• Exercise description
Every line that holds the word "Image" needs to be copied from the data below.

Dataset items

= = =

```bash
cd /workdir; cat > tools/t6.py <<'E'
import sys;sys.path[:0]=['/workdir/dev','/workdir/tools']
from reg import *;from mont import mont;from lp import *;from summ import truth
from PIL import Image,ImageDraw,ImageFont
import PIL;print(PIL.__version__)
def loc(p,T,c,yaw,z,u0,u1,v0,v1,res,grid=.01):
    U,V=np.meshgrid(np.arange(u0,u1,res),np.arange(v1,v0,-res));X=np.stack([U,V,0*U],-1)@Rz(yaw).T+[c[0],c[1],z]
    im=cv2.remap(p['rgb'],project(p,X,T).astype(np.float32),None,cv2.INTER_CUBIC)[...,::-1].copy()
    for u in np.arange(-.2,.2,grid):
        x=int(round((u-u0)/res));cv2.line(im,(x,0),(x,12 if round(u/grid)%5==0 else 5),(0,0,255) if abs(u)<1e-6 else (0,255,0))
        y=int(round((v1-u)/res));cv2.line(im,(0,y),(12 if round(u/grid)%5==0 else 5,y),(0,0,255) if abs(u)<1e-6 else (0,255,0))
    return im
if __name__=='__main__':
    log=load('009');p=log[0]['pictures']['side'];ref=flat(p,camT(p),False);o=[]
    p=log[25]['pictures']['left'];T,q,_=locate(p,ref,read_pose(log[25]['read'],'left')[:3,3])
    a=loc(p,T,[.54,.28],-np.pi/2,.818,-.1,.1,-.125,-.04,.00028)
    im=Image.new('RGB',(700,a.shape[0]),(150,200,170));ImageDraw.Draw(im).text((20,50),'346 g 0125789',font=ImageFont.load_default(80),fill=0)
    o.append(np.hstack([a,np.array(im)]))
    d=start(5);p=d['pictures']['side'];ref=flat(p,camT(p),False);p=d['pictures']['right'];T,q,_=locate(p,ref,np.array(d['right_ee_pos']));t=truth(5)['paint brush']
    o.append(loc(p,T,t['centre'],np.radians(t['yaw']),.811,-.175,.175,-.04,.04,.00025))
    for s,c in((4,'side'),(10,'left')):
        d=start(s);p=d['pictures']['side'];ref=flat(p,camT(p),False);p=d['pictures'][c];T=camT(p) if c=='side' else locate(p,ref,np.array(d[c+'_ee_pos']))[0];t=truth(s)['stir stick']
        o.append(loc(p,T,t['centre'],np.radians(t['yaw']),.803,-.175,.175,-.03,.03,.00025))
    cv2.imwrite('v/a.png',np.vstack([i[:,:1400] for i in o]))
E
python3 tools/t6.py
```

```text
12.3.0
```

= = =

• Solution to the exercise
from PIL import Image,ImageDraw,ImageFont
    im=Image.new('RGB',(700,a.shape[0]),(150,200,170));ImageDraw.Draw(im).text((20,50),'346 g 0125789',font=ImageFont.load_default(80),fill=0)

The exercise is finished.